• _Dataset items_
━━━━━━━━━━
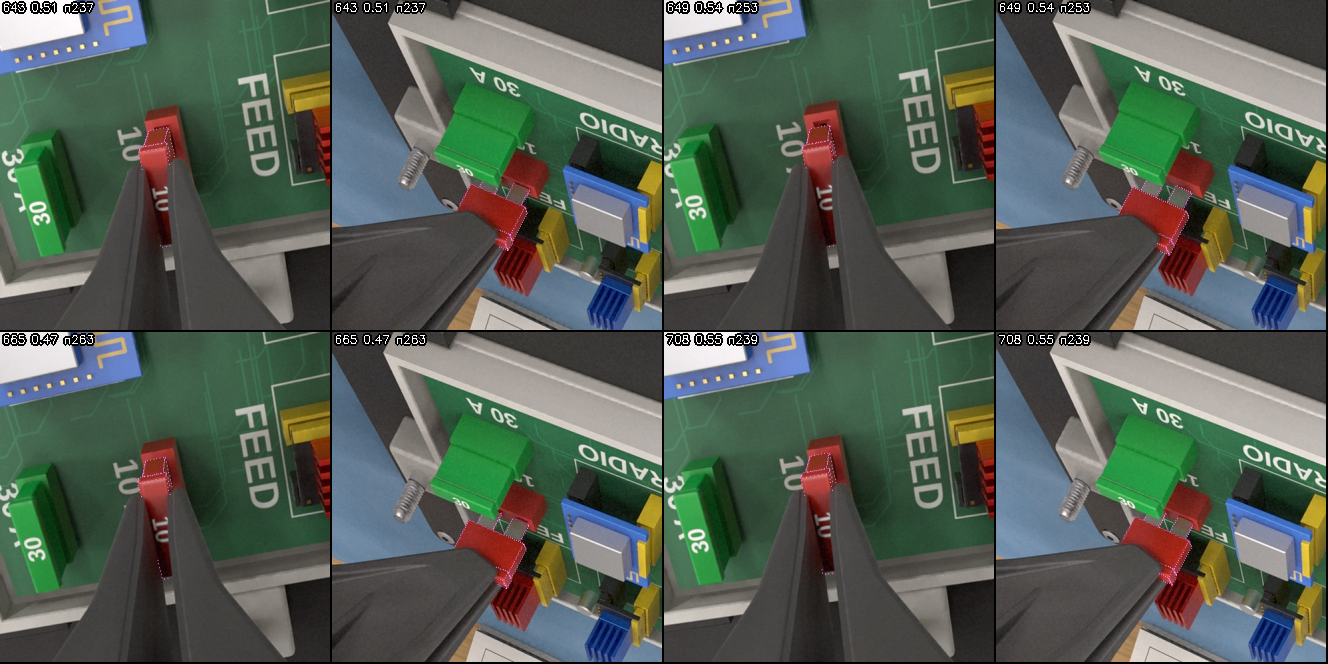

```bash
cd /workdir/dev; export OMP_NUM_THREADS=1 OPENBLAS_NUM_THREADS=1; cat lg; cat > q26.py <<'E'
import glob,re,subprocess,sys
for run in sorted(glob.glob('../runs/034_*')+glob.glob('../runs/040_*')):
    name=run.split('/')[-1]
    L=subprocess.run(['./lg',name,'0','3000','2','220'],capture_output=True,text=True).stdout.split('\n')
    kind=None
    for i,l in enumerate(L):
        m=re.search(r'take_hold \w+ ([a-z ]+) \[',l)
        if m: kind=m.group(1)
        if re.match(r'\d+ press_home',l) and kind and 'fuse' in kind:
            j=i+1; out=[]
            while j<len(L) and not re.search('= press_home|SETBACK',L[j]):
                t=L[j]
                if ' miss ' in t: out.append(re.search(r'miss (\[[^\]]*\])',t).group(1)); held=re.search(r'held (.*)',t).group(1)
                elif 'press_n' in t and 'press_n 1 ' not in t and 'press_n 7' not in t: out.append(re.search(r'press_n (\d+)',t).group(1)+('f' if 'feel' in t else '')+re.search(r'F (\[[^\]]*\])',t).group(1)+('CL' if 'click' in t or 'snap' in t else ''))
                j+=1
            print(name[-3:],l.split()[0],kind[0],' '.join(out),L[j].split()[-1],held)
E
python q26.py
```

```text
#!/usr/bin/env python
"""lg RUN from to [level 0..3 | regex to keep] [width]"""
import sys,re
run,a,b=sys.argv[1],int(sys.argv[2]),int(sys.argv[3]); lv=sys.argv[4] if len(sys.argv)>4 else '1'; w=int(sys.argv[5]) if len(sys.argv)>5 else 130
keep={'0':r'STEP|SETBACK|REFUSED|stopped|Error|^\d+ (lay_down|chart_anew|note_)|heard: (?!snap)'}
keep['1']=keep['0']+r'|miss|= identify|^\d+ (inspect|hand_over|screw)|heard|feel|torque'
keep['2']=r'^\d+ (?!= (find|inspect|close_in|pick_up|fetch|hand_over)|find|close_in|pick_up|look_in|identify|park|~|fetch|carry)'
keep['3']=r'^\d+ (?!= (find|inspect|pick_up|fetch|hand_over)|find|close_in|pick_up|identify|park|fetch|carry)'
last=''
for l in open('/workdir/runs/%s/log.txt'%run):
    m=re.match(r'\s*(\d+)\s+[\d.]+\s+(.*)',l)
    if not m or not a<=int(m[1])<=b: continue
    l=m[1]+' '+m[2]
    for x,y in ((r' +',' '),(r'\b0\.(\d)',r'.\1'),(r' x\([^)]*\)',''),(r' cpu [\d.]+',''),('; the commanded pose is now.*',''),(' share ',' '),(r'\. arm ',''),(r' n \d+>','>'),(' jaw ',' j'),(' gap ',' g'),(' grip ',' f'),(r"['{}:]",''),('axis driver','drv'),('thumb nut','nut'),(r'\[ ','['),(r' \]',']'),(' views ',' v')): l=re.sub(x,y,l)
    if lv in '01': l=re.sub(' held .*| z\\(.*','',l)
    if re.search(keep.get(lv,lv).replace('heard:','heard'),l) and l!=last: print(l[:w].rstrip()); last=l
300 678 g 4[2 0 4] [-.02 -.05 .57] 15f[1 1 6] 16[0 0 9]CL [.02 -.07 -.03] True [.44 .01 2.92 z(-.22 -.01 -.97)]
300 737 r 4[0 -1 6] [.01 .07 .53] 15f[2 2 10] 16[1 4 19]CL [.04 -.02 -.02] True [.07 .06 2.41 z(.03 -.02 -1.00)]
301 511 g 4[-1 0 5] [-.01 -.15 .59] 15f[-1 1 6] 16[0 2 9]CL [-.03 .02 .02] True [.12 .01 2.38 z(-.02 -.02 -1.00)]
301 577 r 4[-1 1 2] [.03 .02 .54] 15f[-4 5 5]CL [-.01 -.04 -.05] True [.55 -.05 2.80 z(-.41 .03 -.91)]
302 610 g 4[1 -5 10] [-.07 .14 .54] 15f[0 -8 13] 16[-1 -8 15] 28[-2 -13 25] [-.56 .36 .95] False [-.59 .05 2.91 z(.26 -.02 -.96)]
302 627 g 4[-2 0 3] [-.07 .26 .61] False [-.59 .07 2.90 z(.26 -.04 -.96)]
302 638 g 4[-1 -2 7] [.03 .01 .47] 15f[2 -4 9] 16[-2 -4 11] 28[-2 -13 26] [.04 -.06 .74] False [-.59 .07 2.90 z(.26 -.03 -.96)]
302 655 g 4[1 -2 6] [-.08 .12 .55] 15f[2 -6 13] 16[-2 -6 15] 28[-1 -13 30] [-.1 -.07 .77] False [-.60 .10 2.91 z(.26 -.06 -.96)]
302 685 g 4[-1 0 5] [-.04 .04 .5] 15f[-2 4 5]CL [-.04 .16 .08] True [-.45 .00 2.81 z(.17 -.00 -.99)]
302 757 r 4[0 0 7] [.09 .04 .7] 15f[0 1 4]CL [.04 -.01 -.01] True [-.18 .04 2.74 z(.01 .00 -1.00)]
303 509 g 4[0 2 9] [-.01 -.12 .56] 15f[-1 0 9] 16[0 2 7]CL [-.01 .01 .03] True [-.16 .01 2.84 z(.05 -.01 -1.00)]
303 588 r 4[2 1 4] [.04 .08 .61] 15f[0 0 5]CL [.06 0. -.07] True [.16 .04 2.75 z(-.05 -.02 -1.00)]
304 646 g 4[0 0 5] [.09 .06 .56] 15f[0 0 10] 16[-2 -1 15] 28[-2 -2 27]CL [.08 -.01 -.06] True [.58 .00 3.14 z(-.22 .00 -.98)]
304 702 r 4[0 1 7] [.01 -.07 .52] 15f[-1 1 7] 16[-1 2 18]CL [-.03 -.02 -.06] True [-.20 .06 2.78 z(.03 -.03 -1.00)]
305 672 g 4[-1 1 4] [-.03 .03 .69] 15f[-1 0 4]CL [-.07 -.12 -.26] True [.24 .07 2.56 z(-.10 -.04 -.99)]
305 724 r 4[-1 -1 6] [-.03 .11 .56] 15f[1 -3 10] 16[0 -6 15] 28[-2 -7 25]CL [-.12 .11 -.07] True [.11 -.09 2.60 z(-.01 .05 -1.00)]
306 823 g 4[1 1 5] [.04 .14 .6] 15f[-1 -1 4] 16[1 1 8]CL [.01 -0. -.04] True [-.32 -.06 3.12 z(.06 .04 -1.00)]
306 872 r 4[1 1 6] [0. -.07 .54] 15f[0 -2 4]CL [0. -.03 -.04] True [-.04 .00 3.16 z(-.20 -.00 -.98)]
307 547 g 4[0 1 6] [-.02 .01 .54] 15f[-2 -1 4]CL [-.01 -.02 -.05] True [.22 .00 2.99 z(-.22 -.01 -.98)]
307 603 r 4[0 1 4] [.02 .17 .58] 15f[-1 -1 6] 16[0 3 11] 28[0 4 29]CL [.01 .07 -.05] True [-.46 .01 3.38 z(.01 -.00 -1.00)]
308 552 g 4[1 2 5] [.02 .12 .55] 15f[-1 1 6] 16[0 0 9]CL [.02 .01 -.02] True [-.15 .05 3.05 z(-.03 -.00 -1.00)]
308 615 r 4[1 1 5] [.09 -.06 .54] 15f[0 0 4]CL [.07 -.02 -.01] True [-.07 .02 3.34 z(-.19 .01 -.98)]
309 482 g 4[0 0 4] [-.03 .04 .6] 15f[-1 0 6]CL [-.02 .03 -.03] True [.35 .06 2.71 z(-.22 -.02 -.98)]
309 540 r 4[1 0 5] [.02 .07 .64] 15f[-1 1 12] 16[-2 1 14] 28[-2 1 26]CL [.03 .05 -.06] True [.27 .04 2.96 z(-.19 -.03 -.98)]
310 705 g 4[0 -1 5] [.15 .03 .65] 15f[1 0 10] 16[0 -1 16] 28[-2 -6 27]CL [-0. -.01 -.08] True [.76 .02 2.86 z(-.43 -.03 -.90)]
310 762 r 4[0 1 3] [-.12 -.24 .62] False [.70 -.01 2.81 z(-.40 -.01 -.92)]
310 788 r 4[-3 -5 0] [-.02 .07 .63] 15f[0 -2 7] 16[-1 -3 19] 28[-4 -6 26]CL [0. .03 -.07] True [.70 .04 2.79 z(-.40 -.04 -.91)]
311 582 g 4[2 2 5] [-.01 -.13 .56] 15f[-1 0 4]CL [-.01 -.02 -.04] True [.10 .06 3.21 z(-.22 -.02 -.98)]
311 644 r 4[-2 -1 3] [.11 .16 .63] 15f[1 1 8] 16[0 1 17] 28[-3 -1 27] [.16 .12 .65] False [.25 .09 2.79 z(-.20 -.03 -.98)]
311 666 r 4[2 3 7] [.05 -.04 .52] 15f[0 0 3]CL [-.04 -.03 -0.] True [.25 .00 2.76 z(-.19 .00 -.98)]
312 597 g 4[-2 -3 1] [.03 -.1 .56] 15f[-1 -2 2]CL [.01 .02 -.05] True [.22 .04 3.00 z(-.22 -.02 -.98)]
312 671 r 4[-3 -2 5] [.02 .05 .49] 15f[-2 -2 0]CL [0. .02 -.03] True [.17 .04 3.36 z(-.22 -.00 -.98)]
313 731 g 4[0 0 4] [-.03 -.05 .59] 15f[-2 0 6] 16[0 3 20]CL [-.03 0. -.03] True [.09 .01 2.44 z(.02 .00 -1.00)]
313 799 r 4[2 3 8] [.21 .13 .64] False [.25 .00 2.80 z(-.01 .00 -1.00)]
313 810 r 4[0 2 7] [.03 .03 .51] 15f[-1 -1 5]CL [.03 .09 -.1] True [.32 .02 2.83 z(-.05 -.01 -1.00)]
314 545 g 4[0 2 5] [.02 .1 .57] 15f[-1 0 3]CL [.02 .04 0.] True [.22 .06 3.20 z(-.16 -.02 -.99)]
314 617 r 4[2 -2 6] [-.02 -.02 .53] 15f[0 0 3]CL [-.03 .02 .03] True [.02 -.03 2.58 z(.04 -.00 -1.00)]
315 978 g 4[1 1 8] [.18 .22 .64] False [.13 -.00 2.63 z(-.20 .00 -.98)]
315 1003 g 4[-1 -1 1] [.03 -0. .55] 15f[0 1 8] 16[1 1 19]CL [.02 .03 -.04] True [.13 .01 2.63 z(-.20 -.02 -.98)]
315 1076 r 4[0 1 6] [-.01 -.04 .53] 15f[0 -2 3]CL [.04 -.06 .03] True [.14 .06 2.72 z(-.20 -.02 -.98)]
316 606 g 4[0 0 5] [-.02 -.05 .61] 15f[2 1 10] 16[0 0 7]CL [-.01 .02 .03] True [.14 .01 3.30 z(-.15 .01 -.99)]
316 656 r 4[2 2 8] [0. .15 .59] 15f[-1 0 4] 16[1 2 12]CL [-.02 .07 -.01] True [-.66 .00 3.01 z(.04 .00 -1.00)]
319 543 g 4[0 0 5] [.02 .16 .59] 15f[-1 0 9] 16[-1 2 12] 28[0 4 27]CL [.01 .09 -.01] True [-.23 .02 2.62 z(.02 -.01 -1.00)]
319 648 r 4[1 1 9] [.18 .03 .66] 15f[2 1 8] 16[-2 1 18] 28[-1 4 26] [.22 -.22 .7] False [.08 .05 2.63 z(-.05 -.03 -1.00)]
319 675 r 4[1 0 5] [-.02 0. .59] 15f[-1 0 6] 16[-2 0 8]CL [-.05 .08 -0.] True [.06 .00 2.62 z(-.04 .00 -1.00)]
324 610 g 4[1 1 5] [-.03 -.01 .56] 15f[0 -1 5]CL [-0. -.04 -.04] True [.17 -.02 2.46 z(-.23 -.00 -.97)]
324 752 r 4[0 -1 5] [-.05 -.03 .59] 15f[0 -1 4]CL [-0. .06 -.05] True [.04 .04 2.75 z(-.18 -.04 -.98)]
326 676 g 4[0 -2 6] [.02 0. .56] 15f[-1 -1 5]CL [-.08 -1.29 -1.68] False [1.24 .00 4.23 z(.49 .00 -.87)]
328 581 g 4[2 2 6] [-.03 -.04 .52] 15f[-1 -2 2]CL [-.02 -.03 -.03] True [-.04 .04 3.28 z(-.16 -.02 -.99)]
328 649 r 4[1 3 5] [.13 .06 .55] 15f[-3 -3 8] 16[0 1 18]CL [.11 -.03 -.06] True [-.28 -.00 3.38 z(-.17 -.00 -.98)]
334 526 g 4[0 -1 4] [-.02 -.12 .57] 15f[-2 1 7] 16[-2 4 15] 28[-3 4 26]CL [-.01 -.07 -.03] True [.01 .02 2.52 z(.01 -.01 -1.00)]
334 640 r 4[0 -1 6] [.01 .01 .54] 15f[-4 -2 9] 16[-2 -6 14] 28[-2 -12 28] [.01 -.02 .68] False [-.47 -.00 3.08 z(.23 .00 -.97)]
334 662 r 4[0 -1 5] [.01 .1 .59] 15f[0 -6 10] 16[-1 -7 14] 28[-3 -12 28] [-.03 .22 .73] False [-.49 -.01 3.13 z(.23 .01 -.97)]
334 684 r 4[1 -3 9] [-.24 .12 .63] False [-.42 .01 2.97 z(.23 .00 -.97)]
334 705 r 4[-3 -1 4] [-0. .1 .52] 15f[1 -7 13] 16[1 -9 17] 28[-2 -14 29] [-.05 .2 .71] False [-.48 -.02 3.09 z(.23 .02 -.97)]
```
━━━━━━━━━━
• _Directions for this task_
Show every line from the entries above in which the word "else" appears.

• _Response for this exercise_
                elif 'press_n' in t and 'press_n 1 ' not in t and 'press_n 7' not in t: out.append(re.search(r'press_n (\d+)',t).group(1)+('f' if 'feel' in t else '')+re.search(r'F (\[[^\]]*\])',t).group(1)+('CL' if 'click' in t or 'snap' in t else ''))
run,a,b=sys.argv[1],int(sys.argv[2]),int(sys.argv[3]); lv=sys.argv[4] if len(sys.argv)>4 else '1'; w=int(sys.argv[5]) if len(sys.argv)>5 else 130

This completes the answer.